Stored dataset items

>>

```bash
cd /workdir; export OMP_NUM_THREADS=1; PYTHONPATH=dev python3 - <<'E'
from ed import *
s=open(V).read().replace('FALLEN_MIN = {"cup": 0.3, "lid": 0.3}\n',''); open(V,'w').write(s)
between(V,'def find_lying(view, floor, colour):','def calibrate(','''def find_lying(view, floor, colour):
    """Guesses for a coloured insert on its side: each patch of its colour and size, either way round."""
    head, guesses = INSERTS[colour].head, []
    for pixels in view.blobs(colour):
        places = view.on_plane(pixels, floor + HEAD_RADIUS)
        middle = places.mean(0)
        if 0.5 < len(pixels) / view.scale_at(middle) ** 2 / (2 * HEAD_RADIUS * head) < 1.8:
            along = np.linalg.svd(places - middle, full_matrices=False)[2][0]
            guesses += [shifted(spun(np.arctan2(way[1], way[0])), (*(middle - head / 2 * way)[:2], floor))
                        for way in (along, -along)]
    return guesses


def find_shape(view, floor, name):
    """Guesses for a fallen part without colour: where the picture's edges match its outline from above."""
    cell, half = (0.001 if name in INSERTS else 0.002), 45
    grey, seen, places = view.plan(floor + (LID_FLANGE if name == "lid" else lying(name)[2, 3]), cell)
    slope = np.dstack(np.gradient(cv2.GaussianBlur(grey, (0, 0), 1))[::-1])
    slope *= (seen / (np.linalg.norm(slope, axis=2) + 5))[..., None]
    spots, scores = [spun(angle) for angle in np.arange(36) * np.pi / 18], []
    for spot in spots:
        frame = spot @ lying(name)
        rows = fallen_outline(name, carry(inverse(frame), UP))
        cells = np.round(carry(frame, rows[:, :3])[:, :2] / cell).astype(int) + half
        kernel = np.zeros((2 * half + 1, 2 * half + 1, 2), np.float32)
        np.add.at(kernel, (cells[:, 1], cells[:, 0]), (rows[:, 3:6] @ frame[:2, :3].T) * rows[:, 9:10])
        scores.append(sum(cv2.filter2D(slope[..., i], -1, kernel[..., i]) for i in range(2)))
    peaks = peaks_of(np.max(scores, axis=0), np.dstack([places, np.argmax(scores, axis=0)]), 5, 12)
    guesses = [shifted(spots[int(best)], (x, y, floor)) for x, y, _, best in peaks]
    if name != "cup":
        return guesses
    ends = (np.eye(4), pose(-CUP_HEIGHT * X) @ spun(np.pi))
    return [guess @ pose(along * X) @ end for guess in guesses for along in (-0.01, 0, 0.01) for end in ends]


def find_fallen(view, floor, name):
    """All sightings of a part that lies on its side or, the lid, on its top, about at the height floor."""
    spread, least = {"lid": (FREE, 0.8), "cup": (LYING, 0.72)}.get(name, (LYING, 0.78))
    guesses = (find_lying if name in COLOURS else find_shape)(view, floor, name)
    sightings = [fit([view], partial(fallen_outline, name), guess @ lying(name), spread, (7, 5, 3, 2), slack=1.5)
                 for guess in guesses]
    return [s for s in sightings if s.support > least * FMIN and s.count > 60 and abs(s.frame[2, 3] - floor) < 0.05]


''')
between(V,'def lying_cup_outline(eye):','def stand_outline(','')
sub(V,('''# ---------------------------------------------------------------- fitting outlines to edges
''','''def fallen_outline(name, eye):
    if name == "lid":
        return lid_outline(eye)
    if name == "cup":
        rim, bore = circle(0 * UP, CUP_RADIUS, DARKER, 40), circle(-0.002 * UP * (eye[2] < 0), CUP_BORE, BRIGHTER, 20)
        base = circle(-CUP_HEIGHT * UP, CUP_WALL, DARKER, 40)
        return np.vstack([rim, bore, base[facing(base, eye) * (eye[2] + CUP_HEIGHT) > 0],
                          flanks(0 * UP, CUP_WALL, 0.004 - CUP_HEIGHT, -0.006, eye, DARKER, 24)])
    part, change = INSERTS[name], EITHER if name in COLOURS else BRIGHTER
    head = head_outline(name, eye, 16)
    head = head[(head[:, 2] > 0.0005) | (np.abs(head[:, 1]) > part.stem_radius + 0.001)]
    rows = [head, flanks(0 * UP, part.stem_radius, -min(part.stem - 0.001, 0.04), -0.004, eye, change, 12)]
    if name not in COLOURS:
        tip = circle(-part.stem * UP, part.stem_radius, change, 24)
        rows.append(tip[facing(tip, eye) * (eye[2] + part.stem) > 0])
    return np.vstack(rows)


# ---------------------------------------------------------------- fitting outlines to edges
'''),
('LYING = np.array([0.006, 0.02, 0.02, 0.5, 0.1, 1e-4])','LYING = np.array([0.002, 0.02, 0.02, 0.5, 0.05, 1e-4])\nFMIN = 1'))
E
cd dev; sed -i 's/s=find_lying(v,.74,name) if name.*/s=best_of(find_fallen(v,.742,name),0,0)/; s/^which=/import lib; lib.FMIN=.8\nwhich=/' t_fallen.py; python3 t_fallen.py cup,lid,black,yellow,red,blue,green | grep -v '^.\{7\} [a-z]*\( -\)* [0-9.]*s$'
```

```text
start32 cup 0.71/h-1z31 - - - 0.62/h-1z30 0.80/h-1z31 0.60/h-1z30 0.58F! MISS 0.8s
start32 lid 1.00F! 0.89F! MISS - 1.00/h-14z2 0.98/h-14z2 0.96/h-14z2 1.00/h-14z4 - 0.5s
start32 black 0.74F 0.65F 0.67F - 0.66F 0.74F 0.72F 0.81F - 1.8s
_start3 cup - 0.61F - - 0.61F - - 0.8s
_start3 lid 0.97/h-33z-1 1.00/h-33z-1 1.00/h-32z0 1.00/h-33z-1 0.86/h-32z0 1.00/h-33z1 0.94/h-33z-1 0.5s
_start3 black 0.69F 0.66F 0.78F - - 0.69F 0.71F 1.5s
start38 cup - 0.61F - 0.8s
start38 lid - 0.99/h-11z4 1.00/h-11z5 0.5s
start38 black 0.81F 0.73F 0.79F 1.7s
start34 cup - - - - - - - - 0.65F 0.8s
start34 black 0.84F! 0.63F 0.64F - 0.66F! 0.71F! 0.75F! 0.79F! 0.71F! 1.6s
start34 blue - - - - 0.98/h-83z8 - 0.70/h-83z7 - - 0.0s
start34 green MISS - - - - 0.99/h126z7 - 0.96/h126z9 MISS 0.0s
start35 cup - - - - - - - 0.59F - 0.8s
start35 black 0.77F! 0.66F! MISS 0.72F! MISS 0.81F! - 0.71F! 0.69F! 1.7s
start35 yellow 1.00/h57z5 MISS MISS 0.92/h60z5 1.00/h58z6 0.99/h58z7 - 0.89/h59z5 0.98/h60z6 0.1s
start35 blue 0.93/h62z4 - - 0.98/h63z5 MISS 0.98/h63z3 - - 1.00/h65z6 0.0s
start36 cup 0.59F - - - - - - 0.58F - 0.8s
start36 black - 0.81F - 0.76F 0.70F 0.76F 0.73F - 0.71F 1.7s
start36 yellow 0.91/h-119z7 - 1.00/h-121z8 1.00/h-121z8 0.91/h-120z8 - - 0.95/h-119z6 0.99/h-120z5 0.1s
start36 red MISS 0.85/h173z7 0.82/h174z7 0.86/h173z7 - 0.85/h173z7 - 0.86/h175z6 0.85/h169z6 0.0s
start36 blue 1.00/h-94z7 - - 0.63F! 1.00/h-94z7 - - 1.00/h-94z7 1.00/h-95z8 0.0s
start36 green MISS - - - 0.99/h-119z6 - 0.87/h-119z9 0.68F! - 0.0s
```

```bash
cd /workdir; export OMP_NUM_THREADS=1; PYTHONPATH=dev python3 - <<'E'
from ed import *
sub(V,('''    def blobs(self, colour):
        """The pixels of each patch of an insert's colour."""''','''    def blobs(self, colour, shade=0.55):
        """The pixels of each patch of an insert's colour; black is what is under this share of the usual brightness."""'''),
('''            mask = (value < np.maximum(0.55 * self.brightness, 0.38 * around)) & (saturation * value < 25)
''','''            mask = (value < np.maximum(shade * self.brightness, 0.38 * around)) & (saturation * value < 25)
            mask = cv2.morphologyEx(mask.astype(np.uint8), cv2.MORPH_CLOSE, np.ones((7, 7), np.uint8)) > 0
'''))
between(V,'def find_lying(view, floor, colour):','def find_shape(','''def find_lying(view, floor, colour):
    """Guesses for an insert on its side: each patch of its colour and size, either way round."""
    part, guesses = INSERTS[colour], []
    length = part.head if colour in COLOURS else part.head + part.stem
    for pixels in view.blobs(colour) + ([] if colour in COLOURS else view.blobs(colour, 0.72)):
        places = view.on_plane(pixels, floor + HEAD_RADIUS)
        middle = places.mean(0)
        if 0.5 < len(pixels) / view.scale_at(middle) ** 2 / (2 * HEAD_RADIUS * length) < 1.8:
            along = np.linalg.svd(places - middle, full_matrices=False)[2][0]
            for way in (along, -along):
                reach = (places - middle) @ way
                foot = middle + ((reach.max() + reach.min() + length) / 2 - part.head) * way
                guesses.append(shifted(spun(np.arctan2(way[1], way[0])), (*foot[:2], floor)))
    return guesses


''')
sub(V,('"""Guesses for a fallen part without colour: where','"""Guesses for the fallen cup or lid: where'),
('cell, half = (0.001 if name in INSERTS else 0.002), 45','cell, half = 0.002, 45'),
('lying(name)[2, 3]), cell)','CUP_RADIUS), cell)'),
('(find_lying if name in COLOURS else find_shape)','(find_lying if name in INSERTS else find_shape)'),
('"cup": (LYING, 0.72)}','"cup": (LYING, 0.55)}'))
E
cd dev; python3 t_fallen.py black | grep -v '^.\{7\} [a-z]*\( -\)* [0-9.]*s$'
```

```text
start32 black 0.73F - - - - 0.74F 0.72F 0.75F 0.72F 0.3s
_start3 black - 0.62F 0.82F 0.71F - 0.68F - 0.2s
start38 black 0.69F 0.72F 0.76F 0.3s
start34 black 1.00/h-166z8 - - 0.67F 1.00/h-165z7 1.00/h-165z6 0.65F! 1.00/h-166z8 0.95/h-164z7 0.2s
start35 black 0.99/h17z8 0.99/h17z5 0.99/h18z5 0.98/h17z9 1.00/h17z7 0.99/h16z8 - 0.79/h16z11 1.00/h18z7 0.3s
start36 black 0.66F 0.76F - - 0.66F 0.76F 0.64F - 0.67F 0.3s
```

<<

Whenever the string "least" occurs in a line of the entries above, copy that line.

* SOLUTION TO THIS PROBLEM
    spread, least = {"lid": (FREE, 0.8), "cup": (LYING, 0.72)}.get(name, (LYING, 0.78))
    return [s for s in sightings if s.support > least * FMIN and s.count > 60 and abs(s.frame[2, 3] - floor) < 0.05]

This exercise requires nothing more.